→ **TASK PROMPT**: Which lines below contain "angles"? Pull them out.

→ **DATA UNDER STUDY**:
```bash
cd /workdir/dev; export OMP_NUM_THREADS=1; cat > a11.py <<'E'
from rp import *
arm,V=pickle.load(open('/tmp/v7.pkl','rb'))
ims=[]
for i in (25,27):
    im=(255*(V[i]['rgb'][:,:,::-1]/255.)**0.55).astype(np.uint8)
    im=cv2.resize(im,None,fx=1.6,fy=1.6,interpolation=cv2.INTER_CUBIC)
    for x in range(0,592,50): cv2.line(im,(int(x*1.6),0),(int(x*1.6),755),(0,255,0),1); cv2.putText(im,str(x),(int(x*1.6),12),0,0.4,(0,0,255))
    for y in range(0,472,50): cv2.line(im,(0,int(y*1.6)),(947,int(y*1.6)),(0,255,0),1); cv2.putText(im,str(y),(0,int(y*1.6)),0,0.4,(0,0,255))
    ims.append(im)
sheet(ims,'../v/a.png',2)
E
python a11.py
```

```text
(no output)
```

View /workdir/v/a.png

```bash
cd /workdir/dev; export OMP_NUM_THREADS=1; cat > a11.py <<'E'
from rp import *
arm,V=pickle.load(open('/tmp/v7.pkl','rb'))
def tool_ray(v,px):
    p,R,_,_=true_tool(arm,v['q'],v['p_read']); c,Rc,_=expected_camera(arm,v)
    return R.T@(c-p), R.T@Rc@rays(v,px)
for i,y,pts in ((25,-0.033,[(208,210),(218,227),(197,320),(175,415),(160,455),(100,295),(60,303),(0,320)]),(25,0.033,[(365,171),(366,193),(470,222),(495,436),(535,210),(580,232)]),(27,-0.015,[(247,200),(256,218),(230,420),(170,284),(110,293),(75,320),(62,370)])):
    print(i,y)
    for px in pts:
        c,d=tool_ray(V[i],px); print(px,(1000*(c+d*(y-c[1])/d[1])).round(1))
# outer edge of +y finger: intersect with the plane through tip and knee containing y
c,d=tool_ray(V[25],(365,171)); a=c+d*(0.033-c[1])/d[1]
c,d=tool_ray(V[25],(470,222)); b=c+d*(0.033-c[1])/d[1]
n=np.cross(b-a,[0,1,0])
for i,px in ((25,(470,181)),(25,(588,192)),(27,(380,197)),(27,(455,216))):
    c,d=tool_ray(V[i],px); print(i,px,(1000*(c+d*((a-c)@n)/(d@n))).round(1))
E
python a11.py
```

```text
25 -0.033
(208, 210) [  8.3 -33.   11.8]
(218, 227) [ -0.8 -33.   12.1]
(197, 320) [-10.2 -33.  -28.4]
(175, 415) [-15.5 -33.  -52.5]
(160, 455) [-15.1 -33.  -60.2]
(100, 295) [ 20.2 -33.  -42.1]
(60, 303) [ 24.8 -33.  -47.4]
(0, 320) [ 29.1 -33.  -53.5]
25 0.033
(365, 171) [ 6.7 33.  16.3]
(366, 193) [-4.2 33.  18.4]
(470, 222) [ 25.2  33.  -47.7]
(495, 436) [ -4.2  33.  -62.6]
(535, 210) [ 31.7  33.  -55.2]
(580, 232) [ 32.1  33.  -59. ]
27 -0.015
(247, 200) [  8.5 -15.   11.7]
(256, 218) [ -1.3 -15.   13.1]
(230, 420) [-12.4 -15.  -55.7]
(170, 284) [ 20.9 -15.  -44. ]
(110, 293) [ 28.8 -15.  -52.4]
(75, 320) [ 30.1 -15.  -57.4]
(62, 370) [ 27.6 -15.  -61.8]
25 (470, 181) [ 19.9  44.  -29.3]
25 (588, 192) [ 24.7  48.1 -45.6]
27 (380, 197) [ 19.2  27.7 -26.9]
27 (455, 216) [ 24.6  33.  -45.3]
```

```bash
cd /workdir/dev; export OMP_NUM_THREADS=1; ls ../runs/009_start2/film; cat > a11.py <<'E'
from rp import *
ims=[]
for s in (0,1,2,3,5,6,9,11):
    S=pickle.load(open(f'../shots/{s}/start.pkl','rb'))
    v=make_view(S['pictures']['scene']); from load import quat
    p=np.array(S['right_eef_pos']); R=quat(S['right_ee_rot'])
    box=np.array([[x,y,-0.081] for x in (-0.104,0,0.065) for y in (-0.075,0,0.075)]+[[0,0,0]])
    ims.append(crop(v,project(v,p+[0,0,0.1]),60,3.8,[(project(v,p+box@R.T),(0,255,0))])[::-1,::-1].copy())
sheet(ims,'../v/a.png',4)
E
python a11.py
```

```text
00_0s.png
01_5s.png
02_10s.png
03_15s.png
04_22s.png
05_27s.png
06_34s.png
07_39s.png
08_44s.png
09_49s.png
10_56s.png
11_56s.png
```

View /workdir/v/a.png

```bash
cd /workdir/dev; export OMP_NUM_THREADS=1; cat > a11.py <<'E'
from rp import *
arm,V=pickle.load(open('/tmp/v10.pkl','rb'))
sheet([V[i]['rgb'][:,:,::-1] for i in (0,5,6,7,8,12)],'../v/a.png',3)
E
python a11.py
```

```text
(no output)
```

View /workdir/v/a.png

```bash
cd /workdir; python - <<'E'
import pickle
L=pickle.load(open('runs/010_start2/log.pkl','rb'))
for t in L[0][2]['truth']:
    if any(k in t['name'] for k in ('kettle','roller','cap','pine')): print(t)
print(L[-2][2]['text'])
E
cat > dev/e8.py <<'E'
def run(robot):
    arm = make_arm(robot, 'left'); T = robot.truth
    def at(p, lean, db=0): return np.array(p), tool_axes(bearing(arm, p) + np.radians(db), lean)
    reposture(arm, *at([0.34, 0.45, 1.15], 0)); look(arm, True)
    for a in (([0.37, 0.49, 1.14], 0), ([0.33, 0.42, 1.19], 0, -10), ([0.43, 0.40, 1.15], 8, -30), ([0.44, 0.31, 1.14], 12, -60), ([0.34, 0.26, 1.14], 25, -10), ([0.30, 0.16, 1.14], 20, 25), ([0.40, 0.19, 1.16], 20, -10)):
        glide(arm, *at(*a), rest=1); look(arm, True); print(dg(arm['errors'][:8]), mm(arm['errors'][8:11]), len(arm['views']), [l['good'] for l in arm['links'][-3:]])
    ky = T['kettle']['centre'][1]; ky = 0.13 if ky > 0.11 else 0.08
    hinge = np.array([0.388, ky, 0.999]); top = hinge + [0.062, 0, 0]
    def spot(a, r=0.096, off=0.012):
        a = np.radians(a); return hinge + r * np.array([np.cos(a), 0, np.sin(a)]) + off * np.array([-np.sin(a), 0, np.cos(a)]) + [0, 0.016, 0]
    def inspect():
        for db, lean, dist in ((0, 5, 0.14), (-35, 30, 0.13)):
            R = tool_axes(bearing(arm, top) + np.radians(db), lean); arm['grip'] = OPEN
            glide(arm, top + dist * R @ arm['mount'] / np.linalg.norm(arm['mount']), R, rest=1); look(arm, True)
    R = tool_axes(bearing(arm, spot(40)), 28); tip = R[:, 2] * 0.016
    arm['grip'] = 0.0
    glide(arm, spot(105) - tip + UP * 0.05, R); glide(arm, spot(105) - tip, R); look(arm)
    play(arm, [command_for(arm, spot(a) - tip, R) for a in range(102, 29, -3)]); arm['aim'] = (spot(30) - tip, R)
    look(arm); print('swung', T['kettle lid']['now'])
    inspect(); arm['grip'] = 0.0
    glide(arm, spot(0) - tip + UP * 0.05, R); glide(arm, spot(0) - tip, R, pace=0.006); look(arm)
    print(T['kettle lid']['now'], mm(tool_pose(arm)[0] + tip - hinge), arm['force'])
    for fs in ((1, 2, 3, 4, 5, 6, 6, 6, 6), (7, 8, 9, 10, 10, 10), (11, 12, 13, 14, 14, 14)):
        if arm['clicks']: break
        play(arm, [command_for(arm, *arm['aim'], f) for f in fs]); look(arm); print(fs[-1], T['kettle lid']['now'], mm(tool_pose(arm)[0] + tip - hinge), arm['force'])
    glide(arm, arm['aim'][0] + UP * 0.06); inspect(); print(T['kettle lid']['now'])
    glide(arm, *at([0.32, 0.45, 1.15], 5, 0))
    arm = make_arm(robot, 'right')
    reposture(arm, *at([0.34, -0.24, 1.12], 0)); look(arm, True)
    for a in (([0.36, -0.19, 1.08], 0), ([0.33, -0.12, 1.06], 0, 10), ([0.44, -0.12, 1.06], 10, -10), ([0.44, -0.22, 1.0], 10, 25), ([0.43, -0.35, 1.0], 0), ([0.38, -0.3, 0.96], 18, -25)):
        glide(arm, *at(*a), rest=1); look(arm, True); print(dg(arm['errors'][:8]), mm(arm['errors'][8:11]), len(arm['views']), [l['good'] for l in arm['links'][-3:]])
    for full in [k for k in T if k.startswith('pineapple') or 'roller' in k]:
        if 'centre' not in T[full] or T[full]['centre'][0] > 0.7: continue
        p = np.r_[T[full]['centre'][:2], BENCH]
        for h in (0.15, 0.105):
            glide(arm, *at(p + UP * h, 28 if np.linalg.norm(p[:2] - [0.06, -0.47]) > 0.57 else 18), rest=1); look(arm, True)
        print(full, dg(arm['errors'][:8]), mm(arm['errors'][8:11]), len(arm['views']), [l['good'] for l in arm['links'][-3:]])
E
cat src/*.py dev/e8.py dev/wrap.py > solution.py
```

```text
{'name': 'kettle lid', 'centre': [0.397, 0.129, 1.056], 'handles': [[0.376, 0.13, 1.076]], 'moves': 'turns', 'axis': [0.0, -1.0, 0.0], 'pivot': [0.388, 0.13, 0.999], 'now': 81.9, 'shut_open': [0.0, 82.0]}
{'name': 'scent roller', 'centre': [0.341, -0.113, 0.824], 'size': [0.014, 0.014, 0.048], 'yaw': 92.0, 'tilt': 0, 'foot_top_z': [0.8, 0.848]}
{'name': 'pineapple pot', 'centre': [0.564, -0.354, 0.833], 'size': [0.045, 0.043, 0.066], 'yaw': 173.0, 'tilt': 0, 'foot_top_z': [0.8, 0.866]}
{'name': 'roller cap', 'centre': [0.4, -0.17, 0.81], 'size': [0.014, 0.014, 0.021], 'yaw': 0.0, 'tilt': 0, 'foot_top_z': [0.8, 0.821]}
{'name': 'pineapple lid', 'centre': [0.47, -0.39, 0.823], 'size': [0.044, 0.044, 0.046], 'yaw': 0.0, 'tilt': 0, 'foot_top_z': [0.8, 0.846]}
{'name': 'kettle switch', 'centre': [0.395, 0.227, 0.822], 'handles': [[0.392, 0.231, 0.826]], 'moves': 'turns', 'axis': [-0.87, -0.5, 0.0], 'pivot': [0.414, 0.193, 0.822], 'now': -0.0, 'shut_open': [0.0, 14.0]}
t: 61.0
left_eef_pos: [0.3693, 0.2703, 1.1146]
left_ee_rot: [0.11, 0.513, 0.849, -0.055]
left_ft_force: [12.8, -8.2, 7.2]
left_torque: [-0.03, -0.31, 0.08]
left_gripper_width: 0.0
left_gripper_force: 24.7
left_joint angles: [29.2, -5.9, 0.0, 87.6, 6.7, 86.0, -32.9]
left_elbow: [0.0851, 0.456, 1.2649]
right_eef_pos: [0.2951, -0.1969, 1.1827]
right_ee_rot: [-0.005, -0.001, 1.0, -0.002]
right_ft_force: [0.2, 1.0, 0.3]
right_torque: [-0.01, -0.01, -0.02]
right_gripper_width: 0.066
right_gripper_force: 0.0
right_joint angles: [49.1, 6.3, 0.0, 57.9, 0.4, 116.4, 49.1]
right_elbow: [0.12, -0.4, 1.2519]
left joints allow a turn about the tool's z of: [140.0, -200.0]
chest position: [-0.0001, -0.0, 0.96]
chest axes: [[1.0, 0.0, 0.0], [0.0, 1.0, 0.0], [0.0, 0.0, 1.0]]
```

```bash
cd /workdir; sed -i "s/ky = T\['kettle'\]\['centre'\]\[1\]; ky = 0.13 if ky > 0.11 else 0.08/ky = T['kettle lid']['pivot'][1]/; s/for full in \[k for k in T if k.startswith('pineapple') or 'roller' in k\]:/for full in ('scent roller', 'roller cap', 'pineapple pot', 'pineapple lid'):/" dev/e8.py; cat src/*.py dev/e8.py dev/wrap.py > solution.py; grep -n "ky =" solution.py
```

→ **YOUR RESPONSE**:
left_joint angles: [29.2, -5.9, 0.0, 87.6, 6.7, 86.0, -32.9]
right_joint angles: [49.1, 6.3, 0.0, 57.9, 0.4, 116.4, 49.1]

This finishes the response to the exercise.